New research has publicised the threat from ‘Steno’ – a hospital-acquired infection which in some strains, is resistant to all available antibiotics.

Researchers from the Wellcome Trust’s Sanger Institute and the University of Bristol have been mapping the geonome sequence of Stenotrophomonas maltophilia, known as Steno.

Dr Matthew Avison from the University of Bristol said: “This is the latest in an ever-increasing list of antibiotic-resistant hospital superbugs. The degree of resistance it shows is very worrying. Strains are now emerging that are resistant to all available antibiotics, and no new drugs capable of combating these 'pan-resistant' strains are currently in development.” The map of Steno's genome is published today in the Genome Biology journal.

The UK saw 1,000 cases of Steno blood poisoning in 2007. Of these, nearly 300 were fatal. Steno is difficult to remove by normal cleaning and flourishes in moist environments, such as taps and shower heads.
A typical infection would be caused via catheters left in place for long periods of time. The organism is also found in the lungs of many adults with cystic fibrosis, and causes ventilator-associated pneumonias, particularly in elderly intensive-care patients.

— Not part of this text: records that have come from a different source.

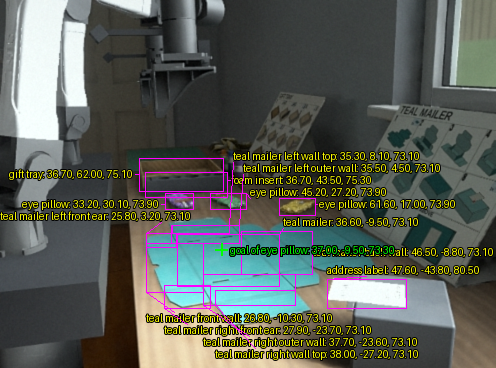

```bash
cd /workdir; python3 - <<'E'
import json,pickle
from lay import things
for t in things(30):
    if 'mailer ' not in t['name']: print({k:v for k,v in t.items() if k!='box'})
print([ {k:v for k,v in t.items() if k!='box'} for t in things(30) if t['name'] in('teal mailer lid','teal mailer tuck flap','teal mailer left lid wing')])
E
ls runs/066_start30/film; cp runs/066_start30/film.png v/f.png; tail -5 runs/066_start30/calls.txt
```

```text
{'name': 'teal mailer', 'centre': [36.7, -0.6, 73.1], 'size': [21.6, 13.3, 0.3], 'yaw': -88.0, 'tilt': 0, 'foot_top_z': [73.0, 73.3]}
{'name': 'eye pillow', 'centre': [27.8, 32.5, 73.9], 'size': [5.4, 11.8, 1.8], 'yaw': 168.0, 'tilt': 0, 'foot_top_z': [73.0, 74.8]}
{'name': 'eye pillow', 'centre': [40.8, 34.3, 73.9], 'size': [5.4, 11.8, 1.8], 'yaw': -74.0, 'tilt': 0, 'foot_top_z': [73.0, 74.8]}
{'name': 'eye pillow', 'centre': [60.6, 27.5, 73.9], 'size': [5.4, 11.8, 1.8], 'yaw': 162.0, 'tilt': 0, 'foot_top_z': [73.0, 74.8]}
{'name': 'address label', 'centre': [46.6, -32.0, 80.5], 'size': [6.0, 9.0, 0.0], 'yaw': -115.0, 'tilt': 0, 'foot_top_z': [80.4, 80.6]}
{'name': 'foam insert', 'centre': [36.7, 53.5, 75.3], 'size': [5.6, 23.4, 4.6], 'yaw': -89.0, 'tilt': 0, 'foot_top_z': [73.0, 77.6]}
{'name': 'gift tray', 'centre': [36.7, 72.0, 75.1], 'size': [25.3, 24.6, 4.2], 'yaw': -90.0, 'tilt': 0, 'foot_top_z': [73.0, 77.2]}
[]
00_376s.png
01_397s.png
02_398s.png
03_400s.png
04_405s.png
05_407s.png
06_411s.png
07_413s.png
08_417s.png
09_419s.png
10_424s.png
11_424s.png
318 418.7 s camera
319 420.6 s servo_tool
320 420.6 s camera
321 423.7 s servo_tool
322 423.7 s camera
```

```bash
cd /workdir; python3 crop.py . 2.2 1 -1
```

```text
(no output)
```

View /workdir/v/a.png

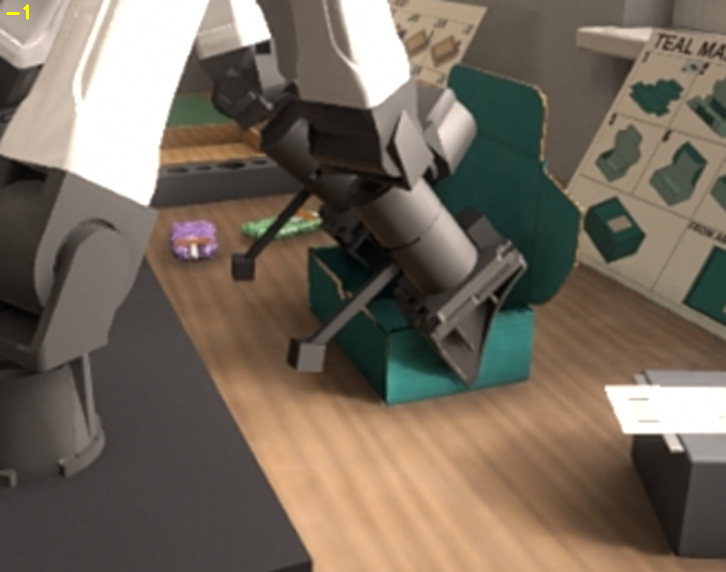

The major risk to hospital patients is when the microbe grows as a ‘biofilm’ coating on catheters and ventilation tubes, from where it can enter the bloodstream or lungs. Steno infections can cause blood poisoning (septicaemia) or pneumonia.

The most at-risk groups are immunocompromised patients, such as those undergoing chemotherapy, adults with cystic fibrosis and older people in intensive care.

Not spread like MRSA
The agency responsible for monitoring infections diseases, the Health Protection Agency points out that Steno causes less than 1% of hospital acquired infections. An HPA spokeswoman added that it usually only affected patients who were already "very sick" and never infected healthy people, stating: "The infection does not spread in the manner of MRSA or Clostridium difficile (the major HAIs). Until recently it had not shown much of a trend that it was becoming more resistant, with the antibiotic co-trimoxazole effective against virtually all strains.”

The latest HPA figures found 773 cases of blood poisoning caused by Steno infections in 2006 (a rise of 160 since 2002). There is little spread between patients, and infections are mostly caused by one-off strains. Usually if more than one person on a ward is infected it will not be by the same strain."

Steno is not transferred between patients as a result of poor hospital cleaning or staff hand hygiene, as can often be the case of MRSA and Clostridium difficile.

Dr Lisa Crossman, of the Wellcome Trust's Sanger Institute in Hinxton, Cambridgeshire, said that decoding the infection's genome should help combat Steno's ability to stick to surfaces like catheters and ventilators, form biofilms, and fight its drug resistance: "If we know which proteins cause it to stick to surfaces, we could try to develop biochemical compounds that interfere with this interaction. If we understand its antibiotic resistance mechanisms, we might be able to design inhibitors that block them."